Once again you get dinner and all I get is semen on my leg
Just did a shot to pluto being a planet again. I love science.
Just did lines off a tackle box. Love Montana.
I drank myself into bisexuality again.
I take that as "no I'm not driving you to the bar in a blizzard"
The Deck is crawling with Cougars. Sound the irresponsibility alarm and come drink with me on a Tuesday night.
Here's a tip. Don't party with someone that needs sexual attention. Drinking and sexual attention don't mesh well in the morning. Especially over a bowl of Cheerios.
CONGRATULATIONS! You have won: pictures of my nipples!
i have never been so sexually frustrated as I am right now. I feel like dying...is death an option?
I just came so hard my vision went blurry. I can only hope one day I'll find a man that can accomplish what my left hand does on a tri-daily basis.

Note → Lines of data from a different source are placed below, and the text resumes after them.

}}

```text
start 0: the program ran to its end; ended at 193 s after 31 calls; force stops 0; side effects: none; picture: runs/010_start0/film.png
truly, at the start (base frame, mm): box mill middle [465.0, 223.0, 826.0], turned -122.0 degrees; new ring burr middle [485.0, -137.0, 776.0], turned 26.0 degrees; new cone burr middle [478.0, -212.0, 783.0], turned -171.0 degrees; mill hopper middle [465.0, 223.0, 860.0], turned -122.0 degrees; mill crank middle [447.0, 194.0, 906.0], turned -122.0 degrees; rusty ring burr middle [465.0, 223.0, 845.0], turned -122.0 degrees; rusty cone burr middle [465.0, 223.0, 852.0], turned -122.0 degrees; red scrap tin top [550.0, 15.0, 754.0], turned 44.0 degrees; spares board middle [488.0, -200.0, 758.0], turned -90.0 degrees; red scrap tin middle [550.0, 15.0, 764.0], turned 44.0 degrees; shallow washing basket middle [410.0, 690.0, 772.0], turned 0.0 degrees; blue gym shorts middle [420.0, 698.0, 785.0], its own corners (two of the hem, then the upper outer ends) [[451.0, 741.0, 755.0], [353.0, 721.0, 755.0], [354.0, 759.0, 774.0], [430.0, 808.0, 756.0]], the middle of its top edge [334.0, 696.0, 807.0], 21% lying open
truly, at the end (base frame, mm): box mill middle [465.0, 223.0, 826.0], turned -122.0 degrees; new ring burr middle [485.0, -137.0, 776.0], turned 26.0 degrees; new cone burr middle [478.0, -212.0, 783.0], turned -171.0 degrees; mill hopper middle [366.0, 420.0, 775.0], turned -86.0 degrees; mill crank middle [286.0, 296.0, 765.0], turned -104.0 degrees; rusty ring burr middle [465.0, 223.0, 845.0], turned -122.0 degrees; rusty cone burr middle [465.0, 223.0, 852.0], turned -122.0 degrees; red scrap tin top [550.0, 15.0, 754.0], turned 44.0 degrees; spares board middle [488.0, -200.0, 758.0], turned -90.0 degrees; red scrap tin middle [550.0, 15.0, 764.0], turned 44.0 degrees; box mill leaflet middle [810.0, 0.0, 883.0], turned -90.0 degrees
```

you bit my nipple really hard and then looked at me and said 'i feel responsible for the state of your nipples'
Please don't think I'm weird for texting you this at 12:08 am but I just found another picture on the Internet where I think you can see his dick through whatever he's wearing
She took me to ER. She says thought it was a squirtgun filled with vodka and she was 'marking me for later.' Thank god it's a flesh wound, and we're cool and going to date.
gtg, the cops are here
He pulled out the guitar, sat in tub, and took requests while she puked her brains out in the toilet. I think he loves her.
My dog just blew me a kiss. First of all I'm stoned and second of all he's a pitbull. Those aren't sexual dogs. So wtf.